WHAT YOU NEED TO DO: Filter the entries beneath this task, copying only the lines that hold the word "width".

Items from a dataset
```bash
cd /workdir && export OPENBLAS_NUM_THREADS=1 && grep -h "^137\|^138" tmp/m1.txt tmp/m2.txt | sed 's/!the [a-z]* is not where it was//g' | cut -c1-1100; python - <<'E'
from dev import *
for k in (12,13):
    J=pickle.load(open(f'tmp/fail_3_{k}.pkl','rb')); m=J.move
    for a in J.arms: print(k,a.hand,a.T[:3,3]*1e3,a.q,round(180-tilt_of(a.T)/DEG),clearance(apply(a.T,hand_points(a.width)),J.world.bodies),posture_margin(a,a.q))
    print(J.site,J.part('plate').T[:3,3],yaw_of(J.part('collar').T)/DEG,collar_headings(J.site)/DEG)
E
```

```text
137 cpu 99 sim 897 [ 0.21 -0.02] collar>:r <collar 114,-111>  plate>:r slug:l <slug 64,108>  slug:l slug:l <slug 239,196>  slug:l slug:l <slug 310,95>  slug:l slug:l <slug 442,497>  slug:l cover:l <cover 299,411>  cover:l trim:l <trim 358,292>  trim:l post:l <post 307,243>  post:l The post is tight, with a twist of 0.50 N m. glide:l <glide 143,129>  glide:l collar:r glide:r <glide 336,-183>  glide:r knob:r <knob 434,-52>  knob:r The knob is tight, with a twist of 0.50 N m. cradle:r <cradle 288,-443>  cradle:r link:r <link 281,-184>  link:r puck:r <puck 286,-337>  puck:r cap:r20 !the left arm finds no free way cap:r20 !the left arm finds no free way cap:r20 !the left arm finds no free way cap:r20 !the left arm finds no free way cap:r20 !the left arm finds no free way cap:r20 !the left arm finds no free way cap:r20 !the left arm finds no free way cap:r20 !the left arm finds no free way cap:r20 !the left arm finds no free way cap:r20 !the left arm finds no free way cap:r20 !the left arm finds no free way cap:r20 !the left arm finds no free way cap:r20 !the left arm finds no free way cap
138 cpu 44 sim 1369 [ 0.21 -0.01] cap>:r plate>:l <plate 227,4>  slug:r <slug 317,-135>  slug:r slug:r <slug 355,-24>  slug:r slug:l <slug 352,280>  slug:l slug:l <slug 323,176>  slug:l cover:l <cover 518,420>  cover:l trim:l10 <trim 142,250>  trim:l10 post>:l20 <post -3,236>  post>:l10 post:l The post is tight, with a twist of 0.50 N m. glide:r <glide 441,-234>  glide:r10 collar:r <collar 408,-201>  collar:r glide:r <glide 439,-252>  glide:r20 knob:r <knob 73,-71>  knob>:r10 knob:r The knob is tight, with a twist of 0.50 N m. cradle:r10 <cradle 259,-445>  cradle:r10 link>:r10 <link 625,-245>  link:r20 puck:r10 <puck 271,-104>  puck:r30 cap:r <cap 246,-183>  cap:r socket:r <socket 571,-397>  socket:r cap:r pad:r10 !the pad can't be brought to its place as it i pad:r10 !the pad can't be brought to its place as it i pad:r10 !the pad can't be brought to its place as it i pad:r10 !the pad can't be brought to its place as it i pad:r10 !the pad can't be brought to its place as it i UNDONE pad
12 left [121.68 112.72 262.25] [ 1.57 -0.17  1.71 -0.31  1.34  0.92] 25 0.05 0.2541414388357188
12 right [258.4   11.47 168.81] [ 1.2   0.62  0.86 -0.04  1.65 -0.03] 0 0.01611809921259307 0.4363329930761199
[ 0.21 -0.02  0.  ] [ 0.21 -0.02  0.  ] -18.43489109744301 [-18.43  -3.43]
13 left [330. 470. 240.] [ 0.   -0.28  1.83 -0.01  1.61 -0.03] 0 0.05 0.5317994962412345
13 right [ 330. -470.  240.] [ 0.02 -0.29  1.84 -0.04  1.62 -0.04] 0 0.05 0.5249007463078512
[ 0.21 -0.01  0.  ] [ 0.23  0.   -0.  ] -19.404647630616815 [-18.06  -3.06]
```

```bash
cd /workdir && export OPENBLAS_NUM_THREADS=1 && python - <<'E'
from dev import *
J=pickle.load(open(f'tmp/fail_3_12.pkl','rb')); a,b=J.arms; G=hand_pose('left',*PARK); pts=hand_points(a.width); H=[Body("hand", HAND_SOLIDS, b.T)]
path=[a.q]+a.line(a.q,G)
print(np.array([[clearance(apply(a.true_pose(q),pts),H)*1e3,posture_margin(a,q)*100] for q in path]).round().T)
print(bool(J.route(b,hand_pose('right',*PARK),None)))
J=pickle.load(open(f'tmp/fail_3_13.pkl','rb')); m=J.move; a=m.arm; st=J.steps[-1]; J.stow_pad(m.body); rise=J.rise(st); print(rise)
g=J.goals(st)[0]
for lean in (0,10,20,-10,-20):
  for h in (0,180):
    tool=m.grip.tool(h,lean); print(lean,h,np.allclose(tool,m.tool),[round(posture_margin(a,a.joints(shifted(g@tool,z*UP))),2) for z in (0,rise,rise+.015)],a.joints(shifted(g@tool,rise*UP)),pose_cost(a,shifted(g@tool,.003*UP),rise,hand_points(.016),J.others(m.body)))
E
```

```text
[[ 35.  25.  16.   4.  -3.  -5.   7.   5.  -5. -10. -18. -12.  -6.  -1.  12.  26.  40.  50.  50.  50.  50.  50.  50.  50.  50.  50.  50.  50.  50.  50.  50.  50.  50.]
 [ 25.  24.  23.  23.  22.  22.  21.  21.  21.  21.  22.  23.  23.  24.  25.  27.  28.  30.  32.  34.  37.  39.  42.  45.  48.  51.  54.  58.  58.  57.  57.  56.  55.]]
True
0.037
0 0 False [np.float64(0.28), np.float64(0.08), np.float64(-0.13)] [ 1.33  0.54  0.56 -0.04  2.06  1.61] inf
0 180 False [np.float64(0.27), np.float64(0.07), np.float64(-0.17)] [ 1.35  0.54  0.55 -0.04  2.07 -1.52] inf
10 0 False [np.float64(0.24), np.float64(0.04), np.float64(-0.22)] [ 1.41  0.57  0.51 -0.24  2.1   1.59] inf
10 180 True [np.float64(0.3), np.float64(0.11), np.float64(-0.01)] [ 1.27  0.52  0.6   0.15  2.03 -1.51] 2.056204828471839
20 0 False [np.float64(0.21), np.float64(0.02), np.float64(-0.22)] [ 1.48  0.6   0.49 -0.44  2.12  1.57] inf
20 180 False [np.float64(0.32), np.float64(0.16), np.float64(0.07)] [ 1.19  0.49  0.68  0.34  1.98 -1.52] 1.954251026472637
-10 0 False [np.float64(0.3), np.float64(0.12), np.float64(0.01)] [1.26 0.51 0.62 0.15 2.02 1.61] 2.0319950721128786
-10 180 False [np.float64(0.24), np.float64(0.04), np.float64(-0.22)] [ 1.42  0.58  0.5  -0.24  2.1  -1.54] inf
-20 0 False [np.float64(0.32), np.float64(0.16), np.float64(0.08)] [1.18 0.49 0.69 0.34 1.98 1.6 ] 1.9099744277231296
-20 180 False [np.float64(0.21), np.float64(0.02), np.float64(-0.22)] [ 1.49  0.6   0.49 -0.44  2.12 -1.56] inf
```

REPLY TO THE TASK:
    for a in J.arms: print(k,a.hand,a.T[:3,3]*1e3,a.q,round(180-tilt_of(a.T)/DEG),clearance(apply(a.T,hand_points(a.width)),J.world.bodies),posture_margin(a,a.q))
J=pickle.load(open(f'tmp/fail_3_12.pkl','rb')); a,b=J.arms; G=hand_pose('left',*PARK); pts=hand_points(a.width); H=[Body("hand", HAND_SOLIDS, b.T)]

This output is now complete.